My sister (38F) says that it's cruel to remarry him knowing I'm going to die soon, and that if I loved him I wouldn't have divorced him in the first place and that by remarrying him I'm disrespecting the sanctity of marriage by doing it "willy nilly."

She also said I probably used my diagnosis the first time around to get his pity love so he'd get back with me since it resolved the main issue from our divorce. So, I was wondering if it's really bad for me to remarry my ex? I love this man, we both regretted our divorce and are so grateful that life brought us back together, but now that I'm close to death we want our love to be legally recognized.

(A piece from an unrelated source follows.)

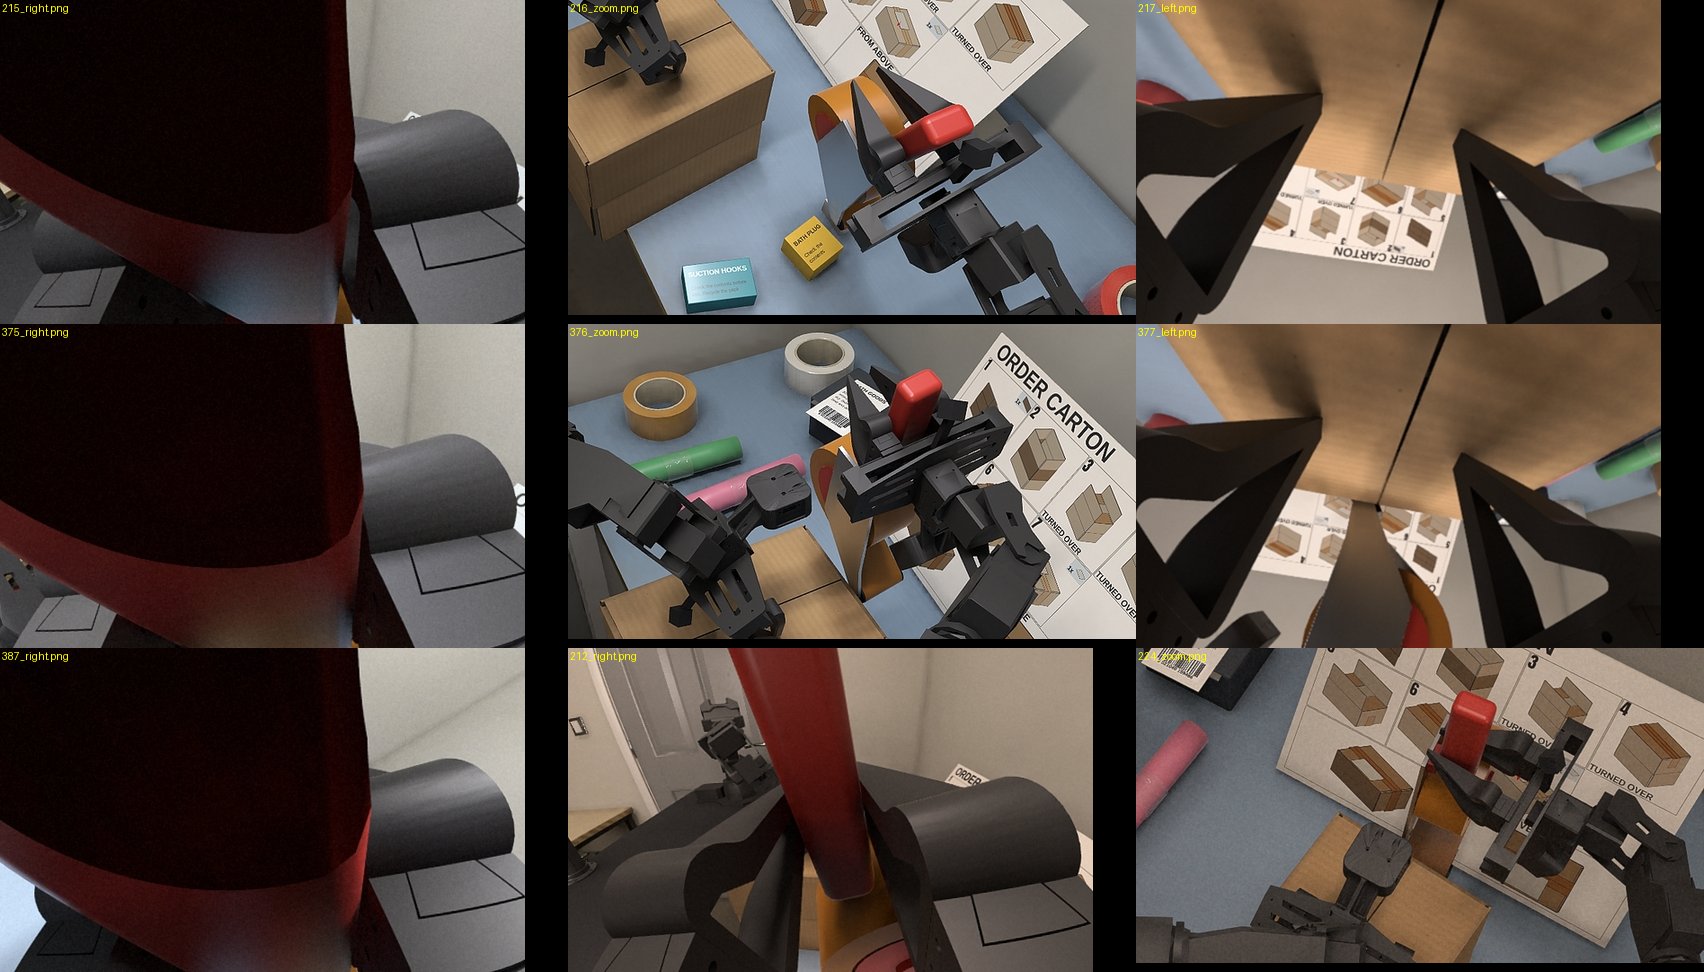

Here's what people had to say to OP:

said:

If your ex is all in on this what business is it for your sister to get involved.

said:

NTA. He is fully aware of what he is agreeing to if he marries you again. Not your sister's business.

said:

NTA. You both are going into this knowing what is happening. I am so sorry. I wish you peace and comfort and much love from your family and friends.

said:

Sis can go pound sand. NTA all the way around. Best wishes in your remaining time.

said:

NTA. He sounds like a decent sort. He likely never stopped loving you and wants to do right by you and his children. Honestly, it sounds like your sister is jealous and miserable. Ignore her and live the best life you can with the years you have left. Don't waste your precious time on her nonsense.

said:

Definitely NTA. Yours is a sweet love story full of back and forth decisions that are so typical of human beings. The perfect love stories are boring, no redemption, no spiritual growth. Your story is inspiring. Please do marry and enjoy life with your husband.

said:

NTA. you should have the right to get all the support you need (and less fingers pointed).

said:

Wow. I’m not going to say your sister is an idiot or an AH, since I don’t know her. But on this topic she is just plain WRONG. And she sure seems to be deliberately cruel. In any case, her opinion is worthless. Ignore her.

If the best thing for you and the father of your children, and probably for those children, is to remarry, then PLEASE do so ASAP and with the blessing of this internet stranger (and I’m guessing, without having read any other comments here, of every person who reads this post. My very best wishes to you and your partner & children.